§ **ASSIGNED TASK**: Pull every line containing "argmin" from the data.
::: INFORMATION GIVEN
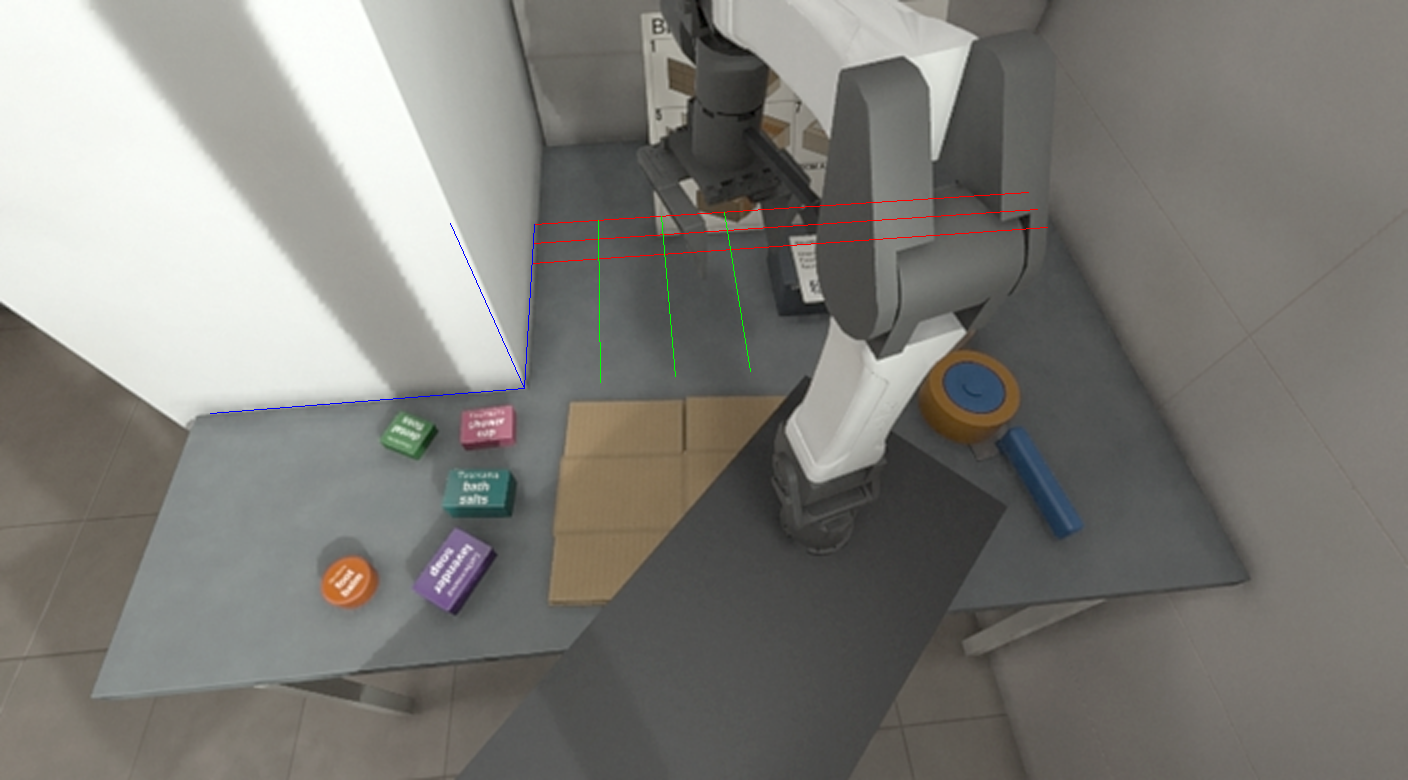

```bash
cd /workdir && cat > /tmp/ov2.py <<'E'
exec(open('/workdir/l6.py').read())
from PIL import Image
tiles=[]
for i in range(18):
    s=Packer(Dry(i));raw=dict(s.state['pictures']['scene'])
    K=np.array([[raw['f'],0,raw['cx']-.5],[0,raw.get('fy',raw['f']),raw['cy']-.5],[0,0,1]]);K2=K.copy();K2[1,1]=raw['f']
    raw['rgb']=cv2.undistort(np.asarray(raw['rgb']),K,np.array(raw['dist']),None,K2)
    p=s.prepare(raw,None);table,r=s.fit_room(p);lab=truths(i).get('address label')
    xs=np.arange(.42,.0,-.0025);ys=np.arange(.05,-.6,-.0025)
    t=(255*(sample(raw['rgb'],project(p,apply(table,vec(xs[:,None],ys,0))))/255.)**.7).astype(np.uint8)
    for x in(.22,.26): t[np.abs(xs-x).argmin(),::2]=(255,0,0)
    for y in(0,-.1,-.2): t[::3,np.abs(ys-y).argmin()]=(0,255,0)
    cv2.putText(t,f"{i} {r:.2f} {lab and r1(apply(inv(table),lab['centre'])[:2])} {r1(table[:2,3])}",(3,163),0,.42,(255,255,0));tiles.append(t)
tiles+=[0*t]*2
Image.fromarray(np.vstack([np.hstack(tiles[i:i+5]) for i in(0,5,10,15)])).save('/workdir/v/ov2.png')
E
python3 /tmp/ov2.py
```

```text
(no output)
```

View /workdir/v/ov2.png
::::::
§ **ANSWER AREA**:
    for x in(.22,.26): t[np.abs(xs-x).argmin(),::2]=(255,0,0)
    for y in(0,-.1,-.2): t[::3,np.abs(ys-y).argmin()]=(0,255,0)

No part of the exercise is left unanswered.